За Шафировым же выступал холодный на вид, вечно бдительный и готовый недоверчиво отнестись ко всякого рода слухам, бравый генерал-полицеймейстер Дивиер. Теперь он, кажется, был уже предупреждён насчёт прямого повода приглашения Толстого и казался сильно сосредоточенным и более бледным, чем обыкновенно.
Поздоровавшись с хозяином, все сели вокруг стола; но Толстой обратился к своим гостям с предложением:
— Не лучше ли нам перейти в повалушку [71]? Там, кажись, будет нам повольготнее и попивать, и речи вести?!
— Как угодно, — ответил за всех Шафиров, и все последовали во внутреннюю часть дома через два перехода. Оказалась эта повалушка — светлицей в три окна в сад, совсем на другой половине дома. Может быть, приглашая сюда, престарелый дипломат припомнил свою беседу с Лакостой да лёгкость, с которою прокрался к нему на вышку Ушаков.
Здесь было совсем другое положение, и подойти врасплох не представлялось ни малейшей возможности.
В этой самой повалушке, на мягких полавочниках, расселись теперь гости графа Петра Андреевича. При входе сюда они были встречены по старому русскому обычаю — радушною хозяйкою с подносом в руках, уставленным чарками, среди которых красовалась увесистая братина [72], наполненная токайским.
Когда гости взяли чарки, хозяин произнёс с одушевлением:
— Выпьем, братцы, теперь за дружбу и единодушие! Чтобы не продавать своё родное, а по совести твёрдо держать слово и не сдаваться ни на льстивые речи, ни на посулы, ни на угрозы… да и не давать себя подкупить ни женской красой, ни житейской выгодой! Аминь! Поцелуемся!

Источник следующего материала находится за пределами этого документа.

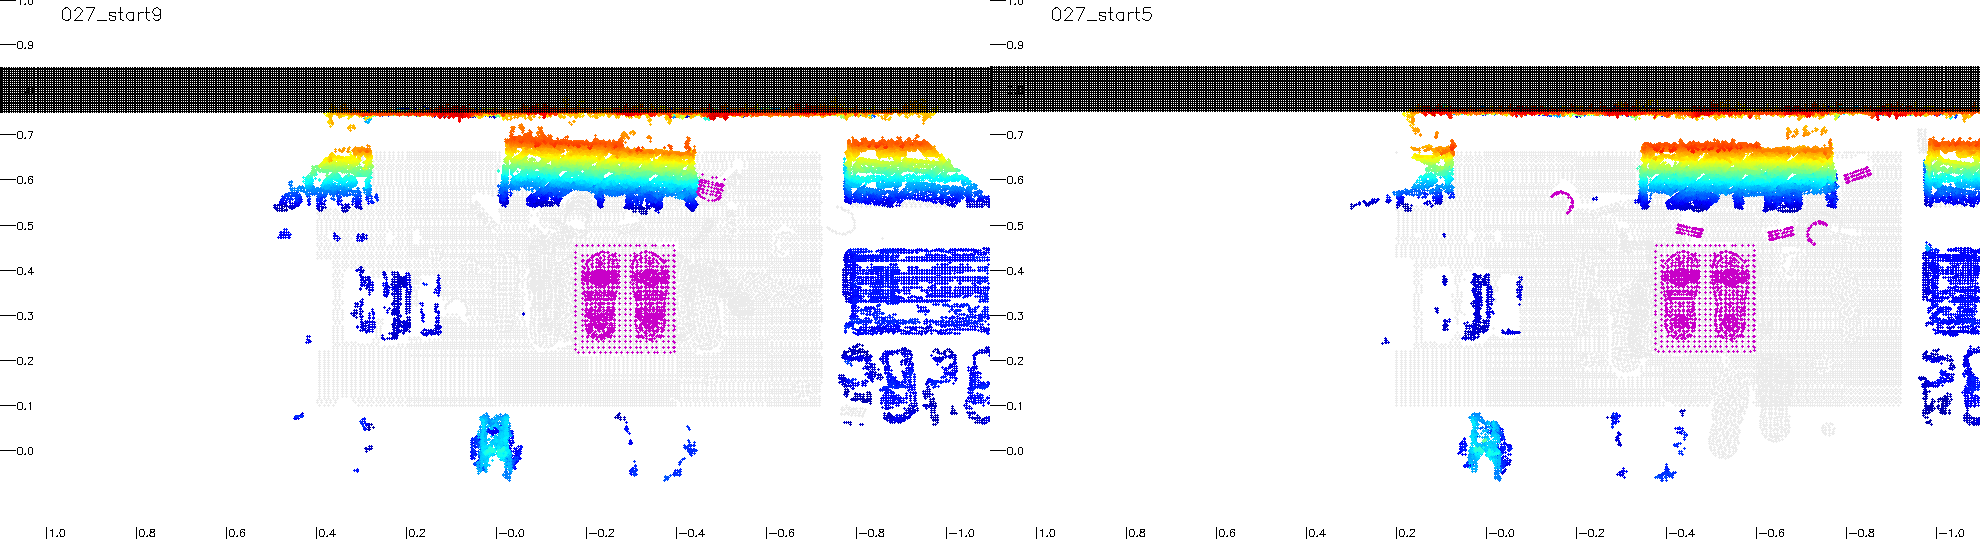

Все казались проникнутыми горячим чувством и поцеловались. Затем Скорняков начал речь, показавшую, что он допускает для достижения цели два противоположных пути.
— Согласимся же, братцы, немцев — будь они голштинские или цесарские — брать в помощь осмотрительно: пусть выполняют, что нам нужно, коли хотят с нами заодно на наших ворогов… Пусть не мешают нам с ними расправиться, а тогда мы посмотрим, какую им дать работу.
— Зачем же тебе, Григорий, немцы-то могут потребоваться? — вдруг осадил его вопросом хозяин.
— Как же без них?! Только им воли не давать…
— Удружил… нечего сказать! — вставил Шафиров.
— Не надо нам немцев ни с волей, ни без воли! — ещё идя к собеседникам, крикнул князь Василий Владимирович Долгоруков, отвечая Скорнякову и приведя его в полную невозможность как-нибудь вывернуться.